Long Island Street Racer in Wreck That Killed 5 Teens Gets Prison After New Arrest

Cory Gloe was initially sentenced to six months in jail and five years of probation in the deadly 2014 street race crash

What to Know

  • The sentence comes after Cory Gloe was re-arrested last month after firing a shotgun in his backyard.
  • Gloe initially received a sentence of six months in jail and five years on probation in the May 2014 crash that killed 5 teenagers
  • Families of the victims were outraged by the sentence

A Long Island man initially given a six-month jail sentence and probation for his role in a street racing crash that killed five teenagers was sentenced Tuesday to up to four years in prison for firing off a shotgun in his backyard. 

Cory Gloe, of Farmingdale, was sentenced Tuesday after pleading guilty to reckless endangerment and a weapon charge for blasting a shotgun four times in his Long Island neighborhood last month. 

Nassau County Court Judge Terence Murphy initially gave Gloe the light sentence after he pleaded guilty to manslaughter in the May 2014 street racing crash, but the judge rescinded that ruling and sent the 20-year-old to state prison. 

Gloe initially was deemed a juvenile offender because he was 17 at the time of the crash. In May, Murphy said that justice would be better served by giving him a chance to turn his life around. 

But on Tuesday, the judge told Gloe he was about to learn the difference between local jail and state prison. 

"I told you the life you lead and the legacy you leave will either respect and memorialize those teenagers or show a cold callous disregard for their lives and memories," Murphy said. "Mr. Gloe, you proved to me who you are." 

Gloe was one of two drivers engaging in a drag race in Farmingdale in May 2014. The driver and four passengers in the other car died when that vehicle crashed into an oncoming SUV. The SUV driver and his passenger were seriously injured. Prosecutors said Gloe goaded the other driver into racing. 

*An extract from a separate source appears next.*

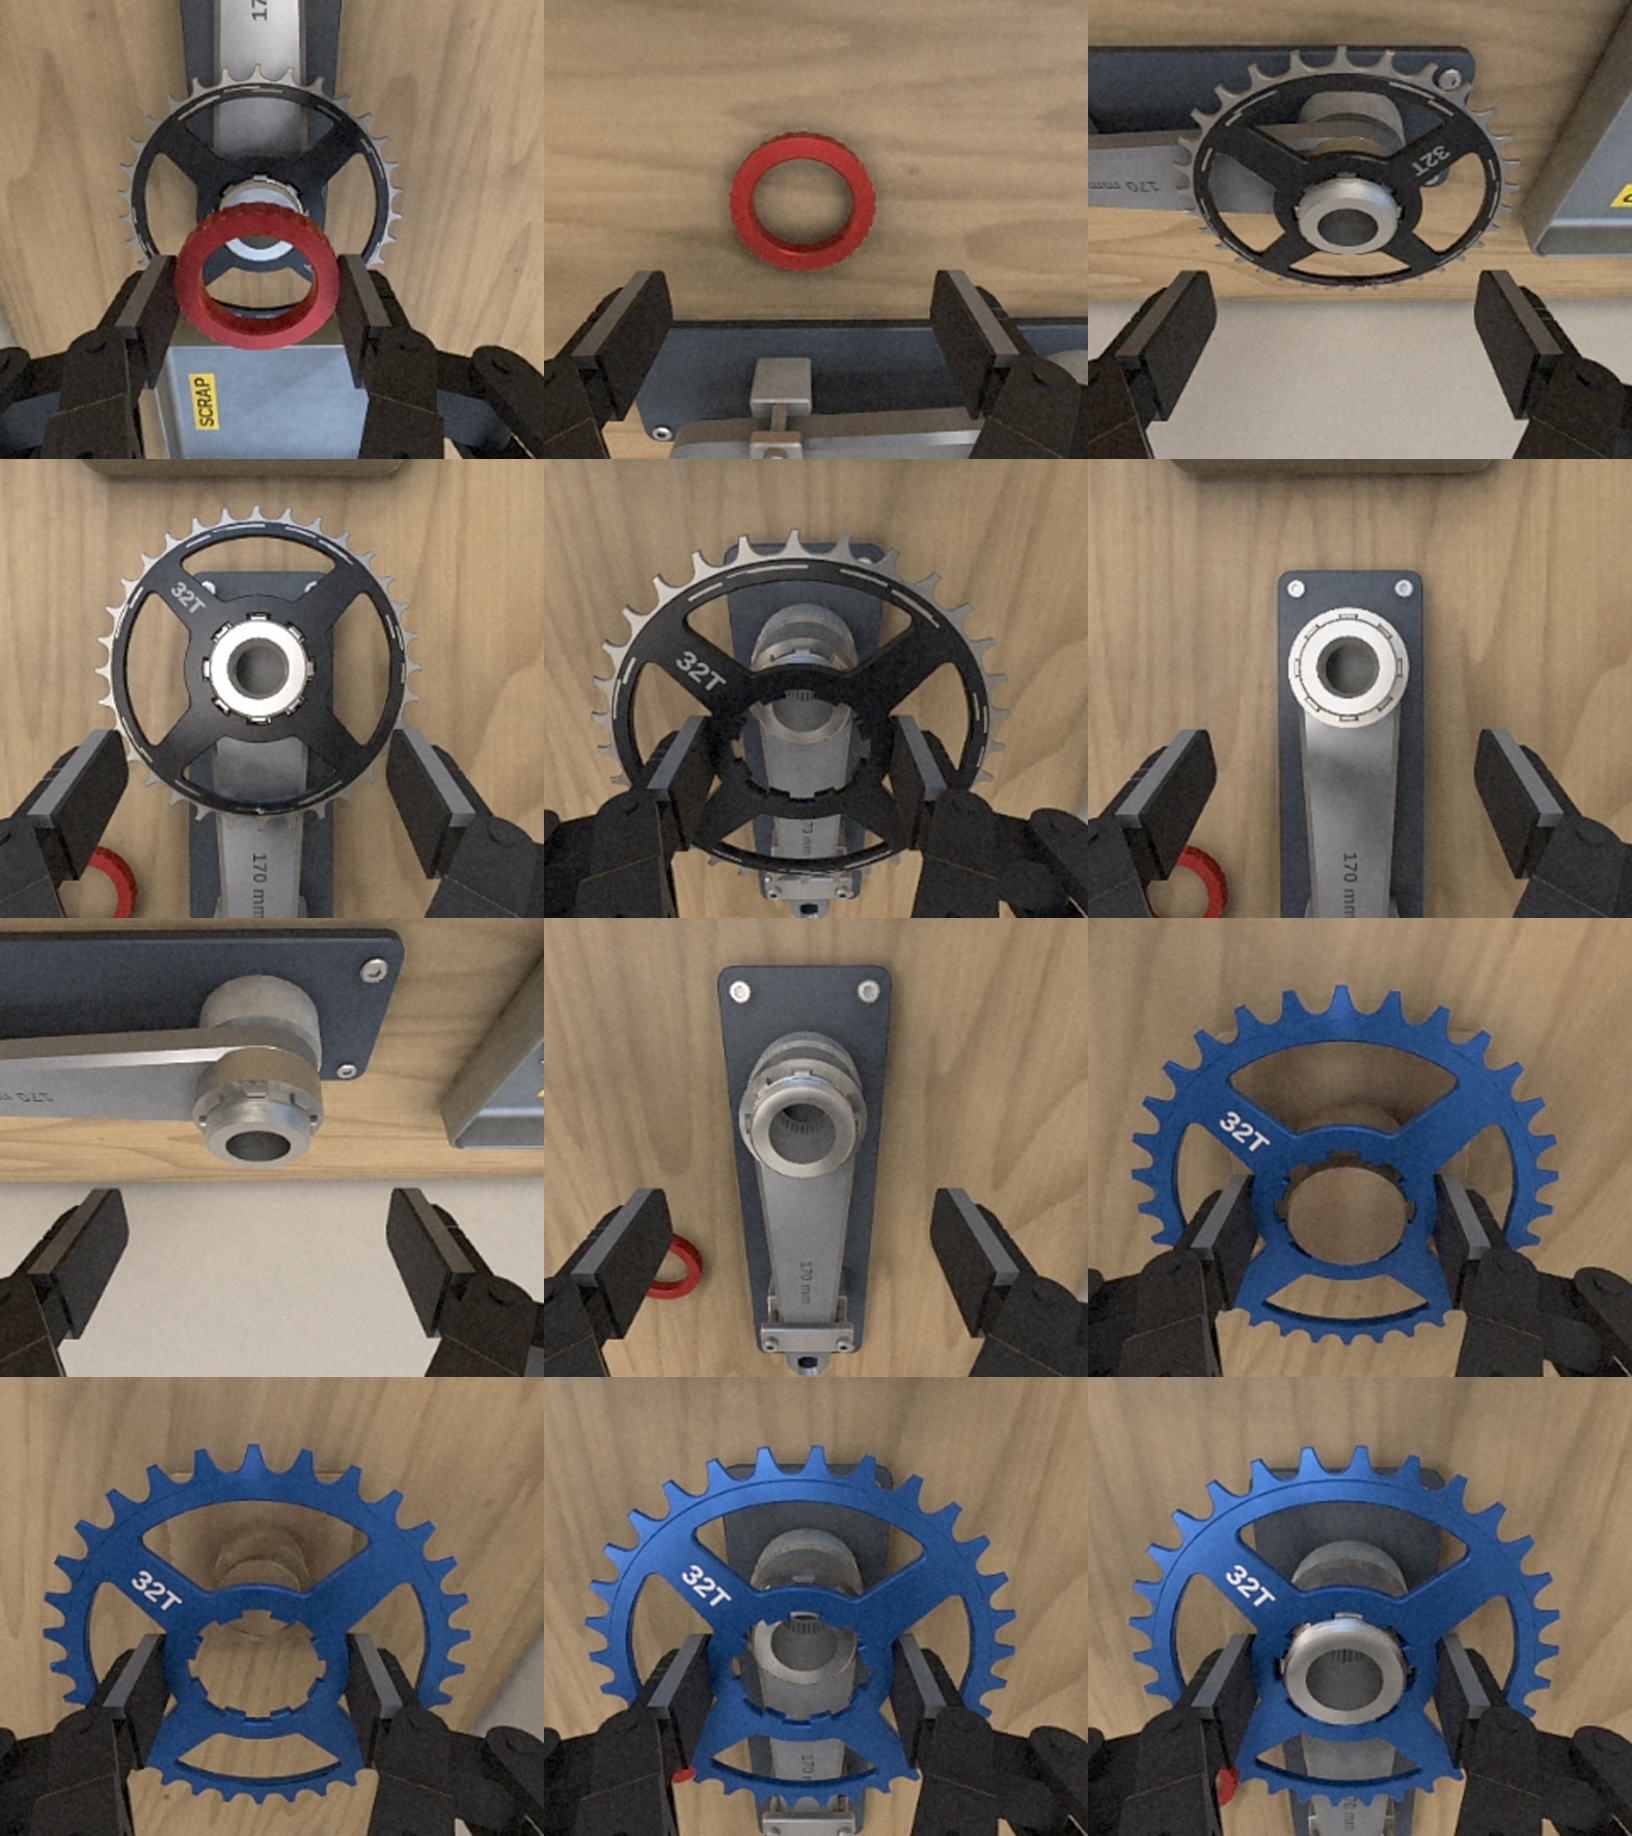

On the day Gloe pleaded guilty, he posted messages using an epithet about the police and claiming "I'll be in and out faster than you can spin a doubt." Then he was arrested days later during a traffic stop in which he was a passenger. Charges that he was in possession of a gravity knife were later dropped after prosecutors said the driver claimed possession of the knife. 

Relatives of some of the victims who died in the car wreck attended Tuesday's court proceeding. 

"I feel like the things we wanted to hear the judge say the first time around, we were able to hear a little bit this time," said Celeste Tziamihas, the sister of 15-year-old Noah Francis. "Our wounds are too deep and they are too open for anything to really satisfy. I pray this was enough for us to be able to close this chapter of our lives."